Цэрин приподнял бровь, красноречиво кивнув на костер и на свою высохшую одежду. Но его скептицизма остальные не разделили, ведь их одежда еще оставалась мокрой и неприятным холодком липла к телу.
«Как он так быстро обсох?»
– А нас заодно монах не может просушить? – недовольно проворчал Ким.
– Может быть, кого-то одного… мне сложно судить о возможностях брата, – смешался Лобсанг.
– Вот то-то и оно! Лучше б он помог топлива для костра насобирать. А то как тот лама-отшельник в истории, что кто-то рассказывал в тассаме, помните? Один торговец из Лао путешествовал по Тхибату, встретил истощенного ламу, жившего в одиночестве в хижине посреди леса…
Ким замолчал, так и не встретив тени одобрения или заинтересованности – на лицах путников отражалась лишь усталость. После пережитого в Долине смерти, а затем на источниках ни у кого не осталось сил даже разговаривать. Сюин в такие вечера во время их пути обычно пела лаоские песни, но Сюин больше не было.
Ю обнял свою жену и тихо покачивал ее, глядя в костер. Время от времени Мэйлинь поворачивала к нему голову, и они то шептались о чем-то своем, то украдкой целовались, разделяя пополам горести пути.

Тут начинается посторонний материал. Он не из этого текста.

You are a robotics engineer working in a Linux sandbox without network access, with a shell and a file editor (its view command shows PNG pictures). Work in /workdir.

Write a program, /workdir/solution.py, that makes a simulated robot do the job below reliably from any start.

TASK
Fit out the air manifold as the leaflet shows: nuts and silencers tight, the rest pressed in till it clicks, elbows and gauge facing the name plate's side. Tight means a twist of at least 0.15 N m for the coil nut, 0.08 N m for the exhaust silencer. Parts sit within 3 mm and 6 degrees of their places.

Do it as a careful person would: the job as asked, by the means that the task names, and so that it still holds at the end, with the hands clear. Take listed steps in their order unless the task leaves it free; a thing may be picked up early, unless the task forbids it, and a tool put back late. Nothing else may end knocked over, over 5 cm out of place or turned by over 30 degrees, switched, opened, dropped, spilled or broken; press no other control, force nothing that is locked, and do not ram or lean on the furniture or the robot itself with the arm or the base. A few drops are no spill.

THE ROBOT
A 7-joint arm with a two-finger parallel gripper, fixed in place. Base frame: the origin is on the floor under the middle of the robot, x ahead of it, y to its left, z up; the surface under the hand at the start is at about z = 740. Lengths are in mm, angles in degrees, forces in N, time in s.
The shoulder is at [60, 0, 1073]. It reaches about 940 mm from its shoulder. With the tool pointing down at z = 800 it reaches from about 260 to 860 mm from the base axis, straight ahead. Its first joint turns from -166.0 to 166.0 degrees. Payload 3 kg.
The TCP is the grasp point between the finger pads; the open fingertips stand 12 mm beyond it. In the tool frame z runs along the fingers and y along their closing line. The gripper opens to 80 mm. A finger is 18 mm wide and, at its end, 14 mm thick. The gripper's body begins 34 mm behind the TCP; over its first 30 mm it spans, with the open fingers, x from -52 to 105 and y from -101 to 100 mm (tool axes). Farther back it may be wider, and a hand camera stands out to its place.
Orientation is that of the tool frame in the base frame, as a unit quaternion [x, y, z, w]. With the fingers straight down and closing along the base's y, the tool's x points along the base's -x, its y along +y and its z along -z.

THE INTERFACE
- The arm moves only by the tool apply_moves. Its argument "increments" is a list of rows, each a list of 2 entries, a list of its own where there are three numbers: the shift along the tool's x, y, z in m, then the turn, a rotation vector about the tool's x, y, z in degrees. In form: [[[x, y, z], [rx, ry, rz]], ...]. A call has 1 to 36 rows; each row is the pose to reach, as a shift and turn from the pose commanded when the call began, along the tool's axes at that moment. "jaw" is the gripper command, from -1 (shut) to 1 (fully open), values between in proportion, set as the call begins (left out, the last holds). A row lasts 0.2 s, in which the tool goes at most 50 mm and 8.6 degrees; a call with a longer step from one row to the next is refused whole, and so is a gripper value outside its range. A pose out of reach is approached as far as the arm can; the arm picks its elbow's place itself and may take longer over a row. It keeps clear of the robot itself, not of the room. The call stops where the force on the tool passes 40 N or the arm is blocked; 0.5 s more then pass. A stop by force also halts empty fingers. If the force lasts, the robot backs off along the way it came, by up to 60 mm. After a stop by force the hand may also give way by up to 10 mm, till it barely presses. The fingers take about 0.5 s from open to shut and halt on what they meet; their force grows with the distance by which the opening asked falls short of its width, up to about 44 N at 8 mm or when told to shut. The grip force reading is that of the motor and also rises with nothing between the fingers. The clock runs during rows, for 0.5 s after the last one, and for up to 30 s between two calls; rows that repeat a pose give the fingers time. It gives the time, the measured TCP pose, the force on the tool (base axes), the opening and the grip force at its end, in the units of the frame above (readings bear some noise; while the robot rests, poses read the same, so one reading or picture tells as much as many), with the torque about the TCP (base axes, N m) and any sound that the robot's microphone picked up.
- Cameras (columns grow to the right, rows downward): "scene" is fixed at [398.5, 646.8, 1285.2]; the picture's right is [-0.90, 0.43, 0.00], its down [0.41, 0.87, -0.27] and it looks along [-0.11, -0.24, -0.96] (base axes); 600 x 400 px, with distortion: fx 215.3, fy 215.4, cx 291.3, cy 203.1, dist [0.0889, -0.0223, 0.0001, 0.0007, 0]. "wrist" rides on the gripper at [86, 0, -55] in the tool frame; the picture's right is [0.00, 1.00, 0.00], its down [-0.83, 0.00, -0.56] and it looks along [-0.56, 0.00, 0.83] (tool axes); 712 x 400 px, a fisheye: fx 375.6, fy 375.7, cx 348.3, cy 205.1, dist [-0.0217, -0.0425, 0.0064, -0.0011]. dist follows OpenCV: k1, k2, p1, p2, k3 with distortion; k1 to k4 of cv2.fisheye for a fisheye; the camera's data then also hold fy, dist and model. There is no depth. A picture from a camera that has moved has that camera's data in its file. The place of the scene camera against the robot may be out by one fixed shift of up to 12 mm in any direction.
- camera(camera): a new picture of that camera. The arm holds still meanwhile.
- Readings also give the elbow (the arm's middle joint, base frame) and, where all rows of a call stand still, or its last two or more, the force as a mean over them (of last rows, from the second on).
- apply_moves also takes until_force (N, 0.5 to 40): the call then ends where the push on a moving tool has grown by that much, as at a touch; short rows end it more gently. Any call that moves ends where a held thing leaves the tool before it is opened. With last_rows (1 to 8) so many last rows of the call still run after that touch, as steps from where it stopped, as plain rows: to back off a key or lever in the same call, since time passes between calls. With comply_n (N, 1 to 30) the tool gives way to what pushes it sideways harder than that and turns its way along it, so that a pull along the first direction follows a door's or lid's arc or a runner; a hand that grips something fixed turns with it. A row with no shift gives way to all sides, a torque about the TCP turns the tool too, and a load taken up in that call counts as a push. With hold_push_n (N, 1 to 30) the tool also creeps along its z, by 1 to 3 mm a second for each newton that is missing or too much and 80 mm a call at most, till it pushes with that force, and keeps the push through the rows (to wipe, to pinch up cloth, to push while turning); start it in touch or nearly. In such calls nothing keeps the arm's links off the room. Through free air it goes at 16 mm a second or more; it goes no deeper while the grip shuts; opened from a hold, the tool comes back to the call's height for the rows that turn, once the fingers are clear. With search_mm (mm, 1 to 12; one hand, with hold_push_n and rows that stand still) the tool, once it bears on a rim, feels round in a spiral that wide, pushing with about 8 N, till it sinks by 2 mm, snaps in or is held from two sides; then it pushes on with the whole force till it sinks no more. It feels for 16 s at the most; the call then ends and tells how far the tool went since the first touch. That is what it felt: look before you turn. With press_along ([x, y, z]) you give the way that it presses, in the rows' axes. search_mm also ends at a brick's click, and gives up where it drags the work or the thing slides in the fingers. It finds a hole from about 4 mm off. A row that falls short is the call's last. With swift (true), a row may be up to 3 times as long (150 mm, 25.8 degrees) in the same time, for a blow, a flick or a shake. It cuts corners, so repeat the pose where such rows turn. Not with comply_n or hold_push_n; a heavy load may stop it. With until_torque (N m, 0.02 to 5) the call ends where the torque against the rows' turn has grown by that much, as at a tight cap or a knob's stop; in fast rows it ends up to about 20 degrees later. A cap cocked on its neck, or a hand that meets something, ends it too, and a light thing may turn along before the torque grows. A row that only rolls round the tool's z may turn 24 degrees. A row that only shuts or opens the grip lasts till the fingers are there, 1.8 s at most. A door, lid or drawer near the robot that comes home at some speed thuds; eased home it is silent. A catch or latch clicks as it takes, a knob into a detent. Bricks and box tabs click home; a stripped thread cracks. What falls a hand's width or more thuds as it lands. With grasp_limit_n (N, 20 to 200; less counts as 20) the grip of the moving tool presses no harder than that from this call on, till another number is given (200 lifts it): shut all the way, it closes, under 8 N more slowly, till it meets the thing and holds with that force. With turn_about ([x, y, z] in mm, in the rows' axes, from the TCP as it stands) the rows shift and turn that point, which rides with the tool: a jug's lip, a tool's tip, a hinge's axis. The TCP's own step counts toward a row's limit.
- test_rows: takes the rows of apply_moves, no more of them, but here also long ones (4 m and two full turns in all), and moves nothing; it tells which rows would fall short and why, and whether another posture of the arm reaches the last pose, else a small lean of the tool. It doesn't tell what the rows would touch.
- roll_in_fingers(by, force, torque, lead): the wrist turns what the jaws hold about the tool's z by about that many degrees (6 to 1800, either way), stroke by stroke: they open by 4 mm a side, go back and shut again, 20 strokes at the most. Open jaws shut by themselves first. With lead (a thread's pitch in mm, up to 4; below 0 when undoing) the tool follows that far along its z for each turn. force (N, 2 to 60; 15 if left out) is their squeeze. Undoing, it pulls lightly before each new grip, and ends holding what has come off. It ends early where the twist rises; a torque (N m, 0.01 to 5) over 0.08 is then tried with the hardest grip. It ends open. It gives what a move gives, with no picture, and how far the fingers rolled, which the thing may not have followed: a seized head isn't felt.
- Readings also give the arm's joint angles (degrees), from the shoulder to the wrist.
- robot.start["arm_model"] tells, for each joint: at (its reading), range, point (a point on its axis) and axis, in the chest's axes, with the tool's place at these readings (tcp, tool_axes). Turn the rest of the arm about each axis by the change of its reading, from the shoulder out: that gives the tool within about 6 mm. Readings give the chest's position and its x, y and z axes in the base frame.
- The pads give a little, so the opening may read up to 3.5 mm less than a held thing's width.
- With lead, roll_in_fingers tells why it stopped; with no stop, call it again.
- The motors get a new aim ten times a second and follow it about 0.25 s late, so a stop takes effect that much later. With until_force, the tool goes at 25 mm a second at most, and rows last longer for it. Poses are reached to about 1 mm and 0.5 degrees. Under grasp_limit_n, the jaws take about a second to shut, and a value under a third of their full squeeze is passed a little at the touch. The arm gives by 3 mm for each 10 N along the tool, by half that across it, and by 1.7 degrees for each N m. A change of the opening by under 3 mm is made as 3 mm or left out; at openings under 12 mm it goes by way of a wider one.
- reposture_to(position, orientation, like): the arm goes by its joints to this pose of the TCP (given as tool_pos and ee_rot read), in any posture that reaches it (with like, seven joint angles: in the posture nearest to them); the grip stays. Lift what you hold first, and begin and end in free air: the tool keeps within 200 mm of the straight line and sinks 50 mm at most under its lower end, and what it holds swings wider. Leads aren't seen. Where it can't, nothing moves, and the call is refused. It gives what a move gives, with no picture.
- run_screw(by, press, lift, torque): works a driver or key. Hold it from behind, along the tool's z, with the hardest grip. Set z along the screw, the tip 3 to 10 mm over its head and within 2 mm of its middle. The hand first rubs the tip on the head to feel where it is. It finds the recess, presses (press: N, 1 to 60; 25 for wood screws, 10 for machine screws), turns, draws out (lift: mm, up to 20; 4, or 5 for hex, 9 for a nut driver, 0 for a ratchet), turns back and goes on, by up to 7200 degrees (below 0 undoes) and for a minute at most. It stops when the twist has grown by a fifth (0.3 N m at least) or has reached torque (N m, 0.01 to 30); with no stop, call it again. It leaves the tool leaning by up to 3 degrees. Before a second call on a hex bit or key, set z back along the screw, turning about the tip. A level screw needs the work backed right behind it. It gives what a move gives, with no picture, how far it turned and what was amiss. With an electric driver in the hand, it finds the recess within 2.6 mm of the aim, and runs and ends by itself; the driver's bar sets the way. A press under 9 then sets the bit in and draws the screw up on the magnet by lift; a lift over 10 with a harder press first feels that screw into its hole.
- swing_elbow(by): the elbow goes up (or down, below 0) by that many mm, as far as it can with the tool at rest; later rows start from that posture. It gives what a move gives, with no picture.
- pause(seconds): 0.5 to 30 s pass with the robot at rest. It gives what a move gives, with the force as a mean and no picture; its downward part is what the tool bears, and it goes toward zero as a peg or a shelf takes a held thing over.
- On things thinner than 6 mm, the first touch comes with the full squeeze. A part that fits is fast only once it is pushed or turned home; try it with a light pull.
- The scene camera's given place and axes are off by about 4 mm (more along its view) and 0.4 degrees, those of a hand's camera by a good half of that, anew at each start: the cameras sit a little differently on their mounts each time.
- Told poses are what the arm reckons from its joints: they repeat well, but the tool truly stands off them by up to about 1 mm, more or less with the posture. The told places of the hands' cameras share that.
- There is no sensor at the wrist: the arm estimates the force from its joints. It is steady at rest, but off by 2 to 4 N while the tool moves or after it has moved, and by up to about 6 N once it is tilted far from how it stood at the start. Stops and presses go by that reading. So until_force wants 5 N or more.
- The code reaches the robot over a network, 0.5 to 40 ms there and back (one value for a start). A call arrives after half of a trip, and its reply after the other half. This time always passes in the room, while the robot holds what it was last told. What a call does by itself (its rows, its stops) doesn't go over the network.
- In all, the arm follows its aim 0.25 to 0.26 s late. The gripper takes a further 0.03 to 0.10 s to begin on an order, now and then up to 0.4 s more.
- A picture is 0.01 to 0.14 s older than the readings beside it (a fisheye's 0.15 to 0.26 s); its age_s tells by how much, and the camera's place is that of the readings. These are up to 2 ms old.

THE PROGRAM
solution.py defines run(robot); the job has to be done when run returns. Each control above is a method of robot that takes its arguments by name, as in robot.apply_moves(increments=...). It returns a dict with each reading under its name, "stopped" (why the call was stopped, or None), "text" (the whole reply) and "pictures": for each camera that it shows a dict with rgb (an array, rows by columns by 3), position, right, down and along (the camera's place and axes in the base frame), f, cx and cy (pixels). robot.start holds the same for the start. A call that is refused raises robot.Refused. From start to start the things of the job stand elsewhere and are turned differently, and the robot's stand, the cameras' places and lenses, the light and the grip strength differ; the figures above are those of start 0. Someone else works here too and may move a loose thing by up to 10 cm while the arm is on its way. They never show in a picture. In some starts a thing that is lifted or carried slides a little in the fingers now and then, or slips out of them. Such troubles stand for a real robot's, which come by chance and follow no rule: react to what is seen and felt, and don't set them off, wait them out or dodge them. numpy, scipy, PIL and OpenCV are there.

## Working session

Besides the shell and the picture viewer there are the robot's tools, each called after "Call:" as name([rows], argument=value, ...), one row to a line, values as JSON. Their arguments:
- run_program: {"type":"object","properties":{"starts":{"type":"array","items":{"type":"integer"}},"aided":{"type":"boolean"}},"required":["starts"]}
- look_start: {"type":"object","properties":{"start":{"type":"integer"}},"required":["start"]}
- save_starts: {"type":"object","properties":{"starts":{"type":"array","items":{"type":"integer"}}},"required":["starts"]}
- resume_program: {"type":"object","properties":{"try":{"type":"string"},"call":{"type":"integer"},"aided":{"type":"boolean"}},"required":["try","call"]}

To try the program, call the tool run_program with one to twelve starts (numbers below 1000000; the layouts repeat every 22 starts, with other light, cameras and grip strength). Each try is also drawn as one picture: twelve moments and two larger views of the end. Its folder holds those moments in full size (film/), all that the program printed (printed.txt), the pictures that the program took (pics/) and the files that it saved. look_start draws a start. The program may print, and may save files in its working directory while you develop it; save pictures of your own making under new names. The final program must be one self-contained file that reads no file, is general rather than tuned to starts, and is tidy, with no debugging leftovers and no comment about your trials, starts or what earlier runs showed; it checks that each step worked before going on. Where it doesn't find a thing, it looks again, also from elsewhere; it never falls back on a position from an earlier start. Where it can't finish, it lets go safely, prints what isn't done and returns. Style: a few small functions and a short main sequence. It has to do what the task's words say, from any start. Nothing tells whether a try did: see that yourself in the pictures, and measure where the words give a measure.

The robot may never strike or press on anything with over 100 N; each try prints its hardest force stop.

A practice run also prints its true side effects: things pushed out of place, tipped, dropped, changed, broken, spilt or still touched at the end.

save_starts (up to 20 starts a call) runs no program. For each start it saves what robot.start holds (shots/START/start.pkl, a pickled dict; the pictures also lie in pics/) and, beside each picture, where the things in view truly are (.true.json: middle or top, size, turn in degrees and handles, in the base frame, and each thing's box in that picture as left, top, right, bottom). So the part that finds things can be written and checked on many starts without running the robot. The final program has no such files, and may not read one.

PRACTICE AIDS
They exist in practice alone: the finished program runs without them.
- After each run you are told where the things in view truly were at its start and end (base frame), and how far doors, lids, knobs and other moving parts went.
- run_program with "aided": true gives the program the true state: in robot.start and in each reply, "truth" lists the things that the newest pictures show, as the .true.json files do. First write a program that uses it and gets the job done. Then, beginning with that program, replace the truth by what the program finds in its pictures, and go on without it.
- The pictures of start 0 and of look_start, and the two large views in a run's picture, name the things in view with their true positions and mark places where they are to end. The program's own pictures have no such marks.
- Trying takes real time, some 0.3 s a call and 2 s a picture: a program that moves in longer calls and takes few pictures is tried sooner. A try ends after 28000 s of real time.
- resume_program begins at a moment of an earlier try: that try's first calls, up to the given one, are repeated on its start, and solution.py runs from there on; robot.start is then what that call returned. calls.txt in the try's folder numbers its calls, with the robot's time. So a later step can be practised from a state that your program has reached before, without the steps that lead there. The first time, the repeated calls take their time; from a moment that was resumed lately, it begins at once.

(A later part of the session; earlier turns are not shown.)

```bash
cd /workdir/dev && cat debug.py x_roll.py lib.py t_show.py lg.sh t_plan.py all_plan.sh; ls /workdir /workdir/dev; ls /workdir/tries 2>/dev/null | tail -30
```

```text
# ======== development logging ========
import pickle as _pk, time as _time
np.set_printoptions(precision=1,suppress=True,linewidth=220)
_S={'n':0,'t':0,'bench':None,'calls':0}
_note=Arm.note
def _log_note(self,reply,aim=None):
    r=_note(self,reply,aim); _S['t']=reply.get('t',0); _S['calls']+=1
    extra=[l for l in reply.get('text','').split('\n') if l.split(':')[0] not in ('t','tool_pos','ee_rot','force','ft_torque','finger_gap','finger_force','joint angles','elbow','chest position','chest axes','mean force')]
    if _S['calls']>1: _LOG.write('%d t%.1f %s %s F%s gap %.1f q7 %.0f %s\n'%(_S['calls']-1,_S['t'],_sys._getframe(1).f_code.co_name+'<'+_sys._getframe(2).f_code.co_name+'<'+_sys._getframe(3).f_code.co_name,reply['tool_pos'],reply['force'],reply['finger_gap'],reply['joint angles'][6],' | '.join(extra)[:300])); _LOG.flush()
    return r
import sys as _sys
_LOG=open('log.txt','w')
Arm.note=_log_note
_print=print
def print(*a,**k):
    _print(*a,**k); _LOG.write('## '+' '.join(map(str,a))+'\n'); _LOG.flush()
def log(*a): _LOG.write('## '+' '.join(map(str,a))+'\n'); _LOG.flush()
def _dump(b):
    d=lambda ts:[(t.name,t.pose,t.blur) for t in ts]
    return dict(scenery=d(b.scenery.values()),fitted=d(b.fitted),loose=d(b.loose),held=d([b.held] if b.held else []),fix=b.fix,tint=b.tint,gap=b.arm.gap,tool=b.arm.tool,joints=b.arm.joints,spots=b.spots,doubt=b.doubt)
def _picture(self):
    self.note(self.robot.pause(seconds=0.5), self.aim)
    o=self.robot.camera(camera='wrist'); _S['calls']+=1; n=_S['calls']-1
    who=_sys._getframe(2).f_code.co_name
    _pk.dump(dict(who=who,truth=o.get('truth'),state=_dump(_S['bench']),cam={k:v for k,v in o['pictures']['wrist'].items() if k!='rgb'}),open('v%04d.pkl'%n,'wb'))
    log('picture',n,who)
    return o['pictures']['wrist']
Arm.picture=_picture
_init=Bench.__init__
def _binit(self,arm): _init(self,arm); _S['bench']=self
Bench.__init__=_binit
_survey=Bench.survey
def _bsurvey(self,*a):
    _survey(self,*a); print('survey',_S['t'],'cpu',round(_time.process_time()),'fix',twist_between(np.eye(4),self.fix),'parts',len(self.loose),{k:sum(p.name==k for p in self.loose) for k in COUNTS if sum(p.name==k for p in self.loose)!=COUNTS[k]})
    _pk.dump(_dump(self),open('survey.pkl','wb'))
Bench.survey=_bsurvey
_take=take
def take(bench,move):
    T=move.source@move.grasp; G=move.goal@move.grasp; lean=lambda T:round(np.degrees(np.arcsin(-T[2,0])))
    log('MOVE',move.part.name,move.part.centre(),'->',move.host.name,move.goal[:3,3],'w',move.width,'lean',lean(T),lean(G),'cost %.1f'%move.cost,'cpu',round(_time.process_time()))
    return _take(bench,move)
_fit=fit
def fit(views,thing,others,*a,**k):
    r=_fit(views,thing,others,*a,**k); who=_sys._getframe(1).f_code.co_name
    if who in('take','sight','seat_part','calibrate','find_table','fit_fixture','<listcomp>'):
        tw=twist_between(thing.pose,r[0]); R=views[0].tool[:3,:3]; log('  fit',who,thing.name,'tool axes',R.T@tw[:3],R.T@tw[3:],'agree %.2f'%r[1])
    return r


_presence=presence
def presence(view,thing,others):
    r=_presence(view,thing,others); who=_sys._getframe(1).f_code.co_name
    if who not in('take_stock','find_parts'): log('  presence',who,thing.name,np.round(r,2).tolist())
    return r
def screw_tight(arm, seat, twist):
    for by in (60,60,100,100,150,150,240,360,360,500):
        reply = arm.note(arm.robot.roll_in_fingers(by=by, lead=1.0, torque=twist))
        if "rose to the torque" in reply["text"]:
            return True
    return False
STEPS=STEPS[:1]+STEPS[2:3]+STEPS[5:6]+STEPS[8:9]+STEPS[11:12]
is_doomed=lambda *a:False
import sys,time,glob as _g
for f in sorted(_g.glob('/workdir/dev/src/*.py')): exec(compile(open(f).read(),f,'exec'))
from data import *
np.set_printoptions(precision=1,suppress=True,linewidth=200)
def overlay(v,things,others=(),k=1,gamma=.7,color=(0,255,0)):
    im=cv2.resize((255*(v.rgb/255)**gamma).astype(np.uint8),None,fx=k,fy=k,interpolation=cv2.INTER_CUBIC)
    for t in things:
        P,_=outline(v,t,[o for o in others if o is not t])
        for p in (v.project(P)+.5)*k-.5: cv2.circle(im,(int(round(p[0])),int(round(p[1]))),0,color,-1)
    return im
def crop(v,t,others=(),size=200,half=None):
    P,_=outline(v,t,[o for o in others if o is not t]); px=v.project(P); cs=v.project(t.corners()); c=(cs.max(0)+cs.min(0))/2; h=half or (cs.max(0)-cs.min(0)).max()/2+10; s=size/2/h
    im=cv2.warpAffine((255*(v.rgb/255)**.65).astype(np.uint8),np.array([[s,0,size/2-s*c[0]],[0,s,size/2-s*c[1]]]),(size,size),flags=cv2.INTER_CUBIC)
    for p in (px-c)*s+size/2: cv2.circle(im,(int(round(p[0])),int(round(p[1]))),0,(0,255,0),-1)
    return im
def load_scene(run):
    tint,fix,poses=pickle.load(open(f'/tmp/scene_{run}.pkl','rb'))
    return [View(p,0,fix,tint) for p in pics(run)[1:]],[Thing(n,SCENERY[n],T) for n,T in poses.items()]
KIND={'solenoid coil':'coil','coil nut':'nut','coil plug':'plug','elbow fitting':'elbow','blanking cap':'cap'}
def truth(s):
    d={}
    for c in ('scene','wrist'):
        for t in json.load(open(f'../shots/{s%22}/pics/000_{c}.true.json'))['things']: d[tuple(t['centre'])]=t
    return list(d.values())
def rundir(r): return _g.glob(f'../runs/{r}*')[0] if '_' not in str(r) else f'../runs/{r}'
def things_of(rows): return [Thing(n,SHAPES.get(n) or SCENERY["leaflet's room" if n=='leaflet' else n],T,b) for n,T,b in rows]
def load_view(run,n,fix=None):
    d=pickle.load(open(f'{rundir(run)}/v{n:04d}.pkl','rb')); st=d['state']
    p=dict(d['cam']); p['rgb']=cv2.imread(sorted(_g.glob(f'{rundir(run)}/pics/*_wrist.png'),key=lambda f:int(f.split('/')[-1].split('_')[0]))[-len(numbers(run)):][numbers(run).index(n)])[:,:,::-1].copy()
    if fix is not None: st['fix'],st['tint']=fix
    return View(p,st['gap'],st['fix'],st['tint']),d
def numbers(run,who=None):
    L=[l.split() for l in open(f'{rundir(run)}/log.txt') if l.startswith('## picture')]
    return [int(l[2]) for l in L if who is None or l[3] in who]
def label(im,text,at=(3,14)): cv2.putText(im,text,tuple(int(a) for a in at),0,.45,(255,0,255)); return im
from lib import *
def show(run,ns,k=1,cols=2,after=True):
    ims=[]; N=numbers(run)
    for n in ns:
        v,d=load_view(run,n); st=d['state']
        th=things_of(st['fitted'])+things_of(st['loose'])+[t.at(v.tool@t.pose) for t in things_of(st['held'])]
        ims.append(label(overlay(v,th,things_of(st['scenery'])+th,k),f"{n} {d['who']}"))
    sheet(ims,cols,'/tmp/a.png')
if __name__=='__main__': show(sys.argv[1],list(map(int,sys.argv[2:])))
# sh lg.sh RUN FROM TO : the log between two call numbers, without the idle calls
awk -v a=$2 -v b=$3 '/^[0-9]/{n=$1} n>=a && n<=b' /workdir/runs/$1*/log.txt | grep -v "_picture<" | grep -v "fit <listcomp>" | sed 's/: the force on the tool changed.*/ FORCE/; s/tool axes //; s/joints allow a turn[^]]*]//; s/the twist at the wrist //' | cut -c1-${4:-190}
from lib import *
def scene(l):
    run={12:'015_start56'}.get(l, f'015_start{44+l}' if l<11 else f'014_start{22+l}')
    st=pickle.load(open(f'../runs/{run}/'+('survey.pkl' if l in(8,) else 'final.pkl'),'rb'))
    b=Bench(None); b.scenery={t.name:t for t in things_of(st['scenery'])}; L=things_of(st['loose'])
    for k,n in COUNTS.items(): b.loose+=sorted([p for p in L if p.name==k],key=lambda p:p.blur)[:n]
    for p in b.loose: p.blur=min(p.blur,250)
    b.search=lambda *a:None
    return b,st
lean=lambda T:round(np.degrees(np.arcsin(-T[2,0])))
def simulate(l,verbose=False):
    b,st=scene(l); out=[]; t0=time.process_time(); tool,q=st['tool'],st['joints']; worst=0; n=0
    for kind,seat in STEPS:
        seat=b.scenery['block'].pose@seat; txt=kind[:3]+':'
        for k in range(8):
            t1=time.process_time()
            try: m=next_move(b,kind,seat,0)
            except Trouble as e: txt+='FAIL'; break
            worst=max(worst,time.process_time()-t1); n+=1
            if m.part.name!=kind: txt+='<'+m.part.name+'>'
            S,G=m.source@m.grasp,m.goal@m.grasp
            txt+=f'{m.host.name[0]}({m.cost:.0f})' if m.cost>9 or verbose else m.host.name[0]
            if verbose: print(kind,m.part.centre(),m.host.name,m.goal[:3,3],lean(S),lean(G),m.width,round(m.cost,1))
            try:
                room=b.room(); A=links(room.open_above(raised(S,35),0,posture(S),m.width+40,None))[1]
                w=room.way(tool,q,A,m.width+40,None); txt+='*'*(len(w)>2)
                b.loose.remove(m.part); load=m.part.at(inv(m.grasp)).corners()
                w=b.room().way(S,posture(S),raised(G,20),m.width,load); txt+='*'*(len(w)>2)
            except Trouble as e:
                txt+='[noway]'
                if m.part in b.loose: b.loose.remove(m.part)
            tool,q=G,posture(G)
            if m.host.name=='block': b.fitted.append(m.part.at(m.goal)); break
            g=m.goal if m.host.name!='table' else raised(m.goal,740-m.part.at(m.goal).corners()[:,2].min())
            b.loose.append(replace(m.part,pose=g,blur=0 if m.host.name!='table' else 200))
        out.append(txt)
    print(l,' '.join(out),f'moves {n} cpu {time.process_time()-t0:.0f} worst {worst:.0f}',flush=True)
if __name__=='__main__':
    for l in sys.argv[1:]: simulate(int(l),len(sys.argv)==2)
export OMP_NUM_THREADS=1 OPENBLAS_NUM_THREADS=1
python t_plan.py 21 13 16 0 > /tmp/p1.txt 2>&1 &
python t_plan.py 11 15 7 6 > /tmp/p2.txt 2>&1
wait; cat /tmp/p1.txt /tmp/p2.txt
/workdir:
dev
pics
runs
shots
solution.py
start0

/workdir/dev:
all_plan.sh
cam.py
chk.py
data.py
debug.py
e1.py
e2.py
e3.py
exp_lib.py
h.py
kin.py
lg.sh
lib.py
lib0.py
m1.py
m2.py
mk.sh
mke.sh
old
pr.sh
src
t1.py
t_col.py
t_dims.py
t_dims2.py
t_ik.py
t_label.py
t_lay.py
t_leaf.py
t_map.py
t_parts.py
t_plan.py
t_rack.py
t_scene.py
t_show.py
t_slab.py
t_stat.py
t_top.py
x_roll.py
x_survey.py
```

– Постеснялись бы хоть лобызаться, – проворчал Ким в их сторону. – Тут человек скорбит об утрате, а вы…
– Оставь их, Ким, – мрачно возразил Чжиган. – Сюин не хотела бы, чтоб… Она вообще была… А как-то мы с ней…
Он замолчал и уставился в костер. Хотя по обычаям Лао полагалось предаться воспоминаниям о погибшем, пересказывать его жизненные истории, но, очевидно, Чжиган никак не мог собраться с силами.
Джэу могла бы начать первой и рассказать о том, как красиво звучал голос Сюин, но не считала себя вправе вмешиваться. Чтобы отвлечься от тяжких дум, она стала разглядывать Цэрина. Его смуглая кожа казалась красноватой в свете костра, а непривычные седые волосы горели пожаром. Давно уже не мокрые, как и одежда на нем. Цэрин провел по ним растопыренными пальцами, разбирая колтуны, а потом принялся заплетать в косы, добавляя в них амулеты-нити Лхамо.
Хоть он и был седым, но уж точно не старым. Джэу это хорошо прочувствовала, лежа под ним в той луже. Воспоминания тут же мурашками защекотали кожу, будто Цэрин снова прикоснулся к ней: горячо, страстно и… совершенно неуместно. Джэу зябко передернула плечами, прогоняя эти мысли.
Цэрин тем временем повернулся к Лобсангу и негромко поинтересовался:
– Туммо – сложная практика. Настоятель вашего гомпа обучил Рэннё этому?
Лобсанг кивнул:
– Но я так не умею. Хоть и читал про туммо в свитках, но еще не достиг нужной ступени обучения, чтобы познать все тонкости медитации. А кушог Берми…
Лобсанг осекся, замолчав.
– Я чувствую груз противоречий, что лег на твои плечи… – произнес вдруг Цэрин.
Джэу тихо хмыкнула.
«Еще немного, и начнет как Рэннё умничать».
– …и я думаю, что ты прав в своих сомнениях, Лобсанг.
«Нет, Рэннё бы такого точно никогда не сказал».
Лобсанг тоже вскинул голову, явно удивленный поддержкой, а Цэрин медленно продолжил, осторожно выбирая слова:
– Мне сложно это объяснить, но… я чувствую, что ты не лжешь и не ошибаешься. Хоть о традиции, про которую ты рассказал, я и не слышал прежде. Когда основали первые гомпа, мир был не таким жестоким, как нынче. Под плиту действительно закапывали человека, но давно уже почившего. И то были лишь истолченные кости. А не живой монах.
– Откуда ты знаешь про это? – спросил Лобсанг, ковыряя прутиком землю под ногами. – Ты был на обучении в одном из монастырей?
– Может быть и так. Прошлое скрыто от меня, но иногда внутренние демо… хм… внутренний голос дает подсказки, которые еще ни разу не подвели.